Потом мы сидим в кафе. Мне все еще смешно при воспоминании об огромном костяном ожерелье вокруг шеи лежащей женщины из дерева. Генри говорит о своих книгах, о своих идеях, о своих записях. Такое изобилие, такое богатство!
Его «Черная весна», его сценарий, его книга о фильмах, его книга о Джун. Он совсем растерялся.
— Теперь я отправляюсь в Китай.
— А что ты подразумеваешь под Китаем?
Генри начал с довольно туманных объяснений. Китай, кажется, означает определенные условия существования… мир простого бытия. Где живут, как растения, — бессознательно. Никакой воли. Великая невозмутимость, как у индусов: они же позволяют себе быть бездеятельными, чтобы позволить упавшему в них семени прорасти и расцвести. Что-то среднее между волей европейцев и восточной кармой.
Но до конца в «Китайской идее» Генри я не разобралась. Временами я чувствовала, что он имеет в виду, но это выглядело натянуто и ненадежно. Жизнь его была долгим противостоянием принципу воли; впрочем, ему это было нетрудно: он и родился лишенным воли, он родился бездеятельным. Это была философия, рожденная темпераментом. Он позволял событиям происходить. Он считает, что ради сохранения способности наслаждаться жизнью надо бы поосторожней обращаться с принципом воли, умерить здесь пыл; вот это он и намерен выразить в литературе. Ведь он человек, уклоняющийся от будничных трудов, ответственности, всяких (в том числе и семейных) уз. Освободил себя от всех обязанностей, кроме одной: писать, возможно, и за счет других, за счет маленьких людей и мелких в сравнении с ним художников.
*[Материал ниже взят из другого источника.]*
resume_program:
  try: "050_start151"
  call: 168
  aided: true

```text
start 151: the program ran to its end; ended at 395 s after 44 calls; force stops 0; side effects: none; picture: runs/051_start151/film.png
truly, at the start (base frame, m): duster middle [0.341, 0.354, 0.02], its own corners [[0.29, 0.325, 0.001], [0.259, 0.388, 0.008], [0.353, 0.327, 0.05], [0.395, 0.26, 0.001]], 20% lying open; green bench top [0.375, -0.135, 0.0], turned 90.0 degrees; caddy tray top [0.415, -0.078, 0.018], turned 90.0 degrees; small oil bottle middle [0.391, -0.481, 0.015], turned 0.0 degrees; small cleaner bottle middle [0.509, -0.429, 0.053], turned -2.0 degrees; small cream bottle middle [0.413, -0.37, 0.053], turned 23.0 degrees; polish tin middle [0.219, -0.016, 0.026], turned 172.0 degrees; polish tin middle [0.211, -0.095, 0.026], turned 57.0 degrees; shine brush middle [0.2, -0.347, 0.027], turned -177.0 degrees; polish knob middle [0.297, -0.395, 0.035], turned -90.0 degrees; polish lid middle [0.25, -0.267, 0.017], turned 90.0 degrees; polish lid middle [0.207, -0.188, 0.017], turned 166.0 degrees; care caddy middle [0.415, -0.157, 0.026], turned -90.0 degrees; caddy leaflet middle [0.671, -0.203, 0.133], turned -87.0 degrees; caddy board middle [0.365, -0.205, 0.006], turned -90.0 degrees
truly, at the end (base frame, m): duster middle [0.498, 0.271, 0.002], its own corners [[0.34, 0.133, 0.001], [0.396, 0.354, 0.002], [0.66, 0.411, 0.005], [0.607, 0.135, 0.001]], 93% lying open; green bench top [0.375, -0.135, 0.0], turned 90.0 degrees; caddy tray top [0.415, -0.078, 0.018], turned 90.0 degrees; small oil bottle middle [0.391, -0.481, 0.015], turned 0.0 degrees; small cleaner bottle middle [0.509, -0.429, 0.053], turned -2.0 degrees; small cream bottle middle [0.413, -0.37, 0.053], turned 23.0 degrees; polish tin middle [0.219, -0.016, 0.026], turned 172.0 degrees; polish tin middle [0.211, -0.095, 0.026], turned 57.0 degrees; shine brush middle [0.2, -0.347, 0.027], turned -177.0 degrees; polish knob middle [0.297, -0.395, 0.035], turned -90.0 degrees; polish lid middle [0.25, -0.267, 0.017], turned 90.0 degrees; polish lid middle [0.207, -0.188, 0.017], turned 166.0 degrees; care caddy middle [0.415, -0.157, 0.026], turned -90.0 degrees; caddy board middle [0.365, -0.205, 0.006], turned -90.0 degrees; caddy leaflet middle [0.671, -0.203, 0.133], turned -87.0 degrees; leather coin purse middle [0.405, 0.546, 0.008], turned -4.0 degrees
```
Но для работы разве ему не понадобится воля и энергия других? Он говорит о необходимости разобраться в его заметках, горы листков бумаги с его каракулями. Организовать. Много раз приходилось мне двумя руками зарываться в этот хаос, организовывать сначала человека, а потом его работу. Чтобы быть верным самому себе, ему не следовало бы требовать от меня всего этого: соединять отрывочные заметки, придавать им цельность, выявлять суть.
Потому что он, на самом деле, дада.
Манифест дадаизма.
Dada, c'est tout, се n'est rien, c'est oui en Russe, c'est quelque chose en Roumain, c'est quelque chose en presque toutes les langues et qui n'a pas son dada, c'est l'absurde absolu, l'absolu du fou, du non, c'est l'art pour l'art, c'est Dada.[130]
Я люблю сумерки и темноту. Я люблю хождение по улицам Парижа, я иду, и мне представляется Захер-Мазох. Он такой, каким я вижу его на обложке книги: стелется в ногах у обнаженной красавицы, еле-еле прикрытой мехами, она в высоких сапогах, и она хлещет его плетью. Эта красавица обманывает его постоянно, но он сам просил ее об этом. Вот и сейчас он с вожделением смотрит на свирепого вида служанку, потому что думает, что та обойдется с ним еще круче, чем ее хозяйка.